Read In Search of Our Mothers' Gardens: Prose Page 19


  My excitement over finally going to Cuba did not divert my interest from the new dream I was having of my father. Each night it came: him at the side of a Georgia highway, large eyes full of--what? Me moving farther and farther away.

  I thought of my father's face as I boarded a Cubana airplane in Mexico City, and again when I was escorted off the unmoved plane and it and my luggage were thoroughly searched by Cuban flight personnel. Three weeks before my trip, a Cuban airliner carrying seventy-three passengers had been blown up over the Caribbean--the CIA held responsible by the Cubans, who believed this barbaric act was the United States's response to the Cuban military presence in Angola. Was the fear I felt suddenly surfacing the reason I dreamed of my father? Was he trying to tell me now, as he often had in life, that my curiosity about other people and places could endanger my life?

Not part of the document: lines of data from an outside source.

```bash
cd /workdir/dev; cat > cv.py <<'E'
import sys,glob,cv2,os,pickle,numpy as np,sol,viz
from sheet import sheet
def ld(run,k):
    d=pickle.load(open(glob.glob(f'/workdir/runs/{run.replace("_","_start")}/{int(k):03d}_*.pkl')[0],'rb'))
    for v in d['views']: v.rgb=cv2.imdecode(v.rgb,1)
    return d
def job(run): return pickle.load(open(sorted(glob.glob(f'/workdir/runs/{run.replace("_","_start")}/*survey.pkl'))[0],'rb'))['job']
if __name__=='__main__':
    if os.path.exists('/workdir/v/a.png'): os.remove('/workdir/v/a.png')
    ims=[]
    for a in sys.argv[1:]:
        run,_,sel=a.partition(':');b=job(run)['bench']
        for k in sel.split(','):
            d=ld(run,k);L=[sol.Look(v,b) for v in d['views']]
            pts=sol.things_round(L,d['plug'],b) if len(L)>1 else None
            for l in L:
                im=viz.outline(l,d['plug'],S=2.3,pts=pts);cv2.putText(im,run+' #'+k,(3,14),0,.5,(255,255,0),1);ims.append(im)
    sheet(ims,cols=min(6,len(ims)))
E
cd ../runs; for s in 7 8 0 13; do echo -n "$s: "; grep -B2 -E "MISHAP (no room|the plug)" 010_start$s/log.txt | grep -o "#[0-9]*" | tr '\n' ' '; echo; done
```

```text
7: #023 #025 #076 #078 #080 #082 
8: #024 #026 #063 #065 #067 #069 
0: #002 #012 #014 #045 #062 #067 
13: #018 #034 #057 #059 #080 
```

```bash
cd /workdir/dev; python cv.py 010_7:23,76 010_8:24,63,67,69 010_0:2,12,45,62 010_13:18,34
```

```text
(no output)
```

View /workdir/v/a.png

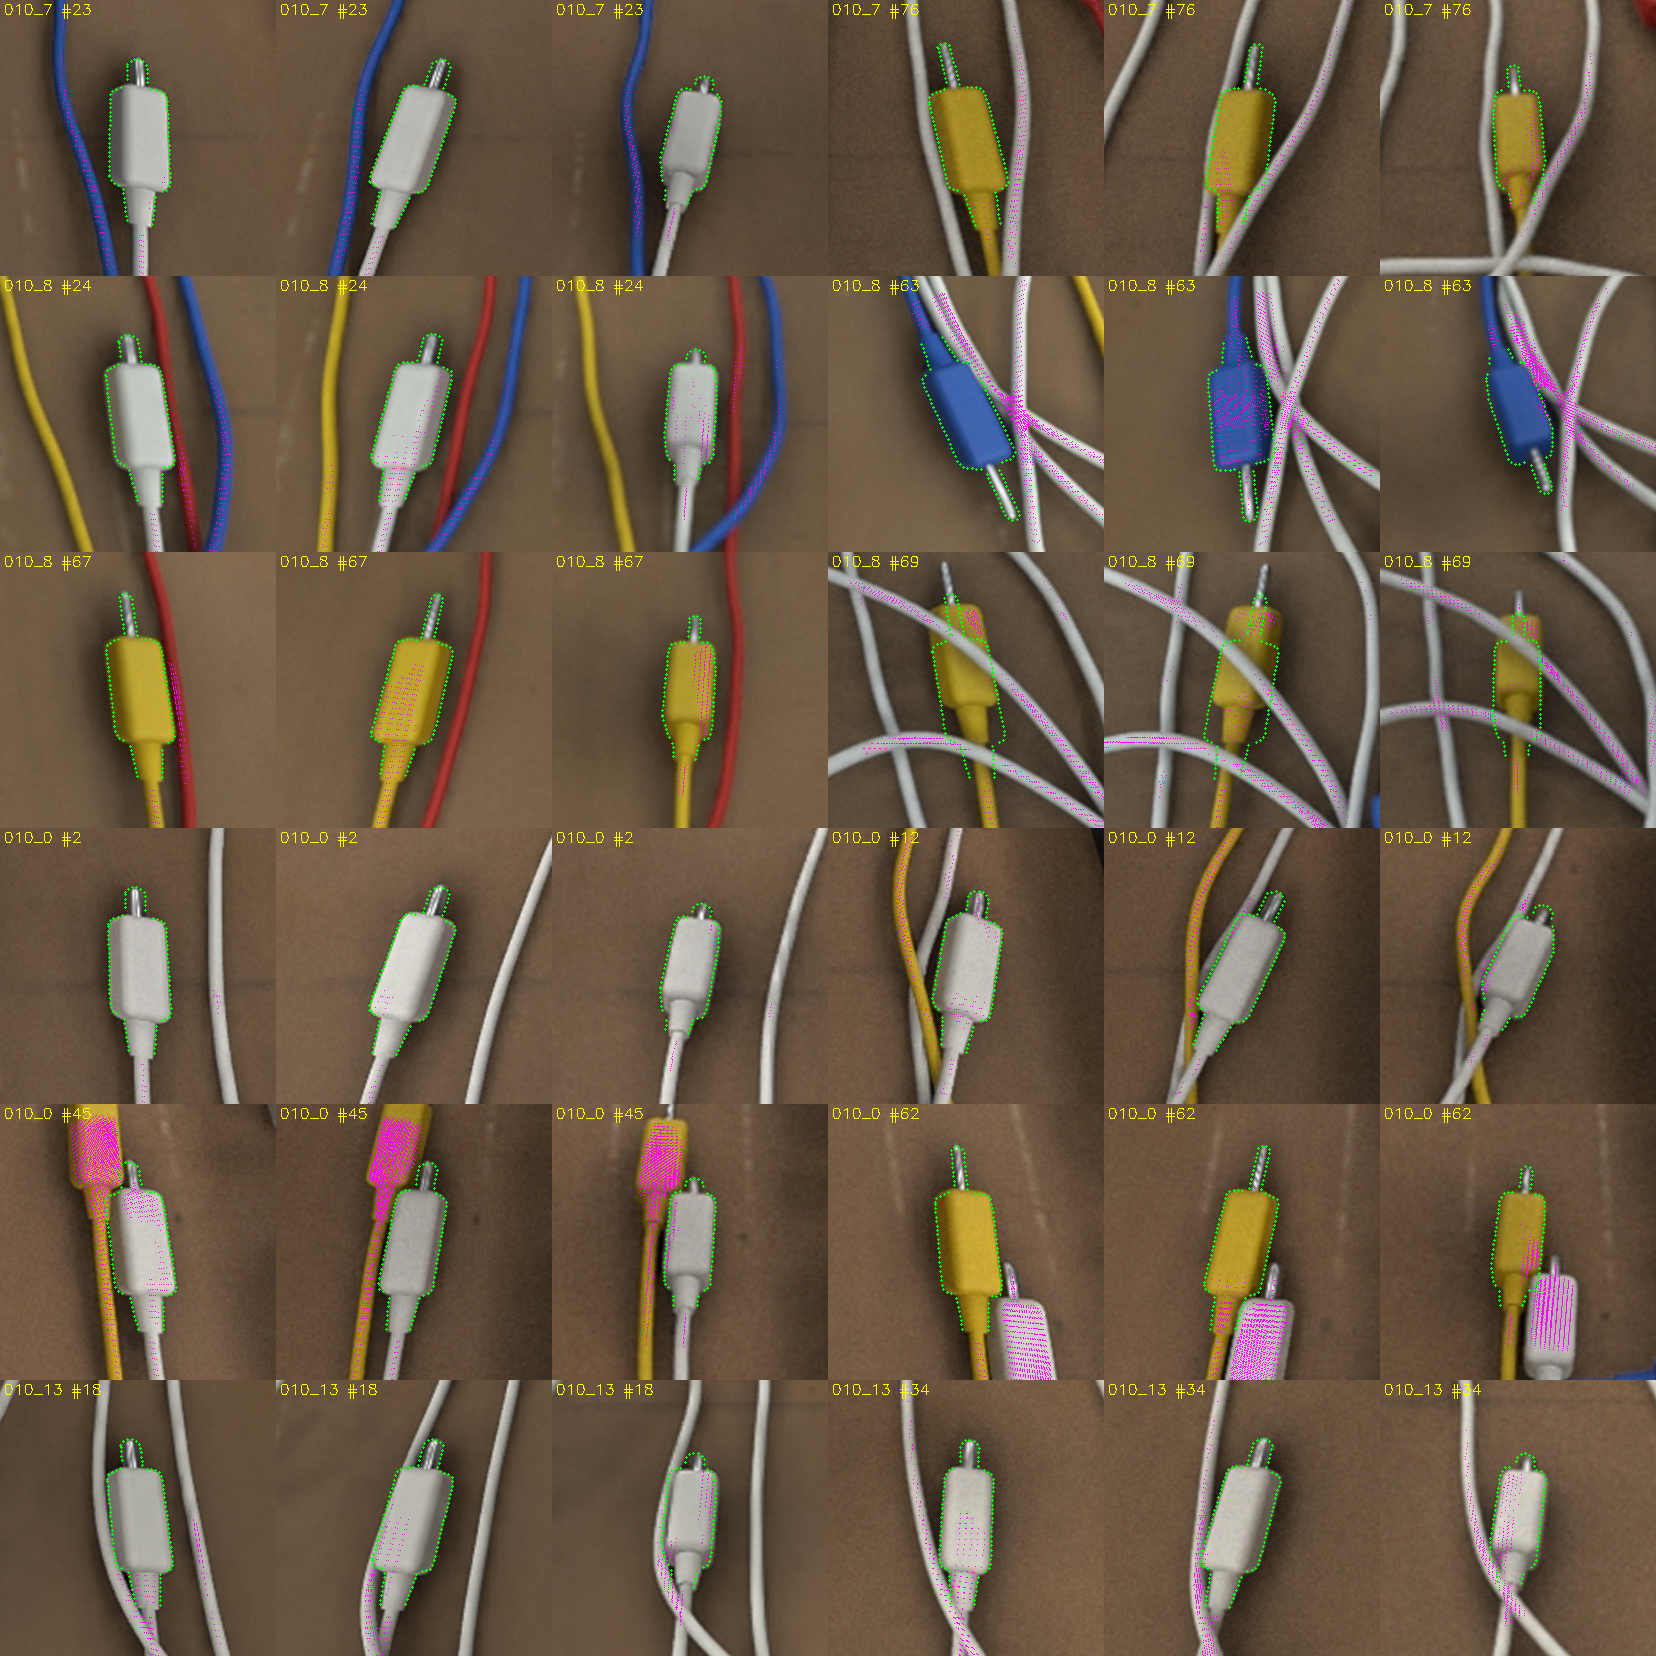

  But the flight, four hours behind schedule, finally lifted us to Havana. And there, waiting for me on the patio of a lovely old mansion liberated from someone who had to have been shamelessly rich, was my father.

  The same dark, coffee-colored skin, the same large nose, the same vibrant and intelligent eyes.

  My father's name in Havana was Pablo Diaz, and he spoke in Spanish, which I do not understand. His resemblance to my father--even the timbre of his voice--was so striking, however, that when he opened his mouth and Spanish came out, I glanced about me to locate the source of the trick.

  Before the Cuban Revolution, Pablo Diaz had been, like my father, a man who might have belonged to any country, or to none, so poor was he. So unlikely it would have been for anyone in the government to wonder or care what he wanted of life, what he thought, what he observed. He had cut cane, done the "Hey, boy!" jobs of the big cities (Havana and New York), and had joined the revolution early--an option my father never had. From the anonymity he shared with my father, Pablo Diaz had fought his way to the other side of existence; and it is from his lips that many visitors to Cuba learn the history of the Cuban struggle.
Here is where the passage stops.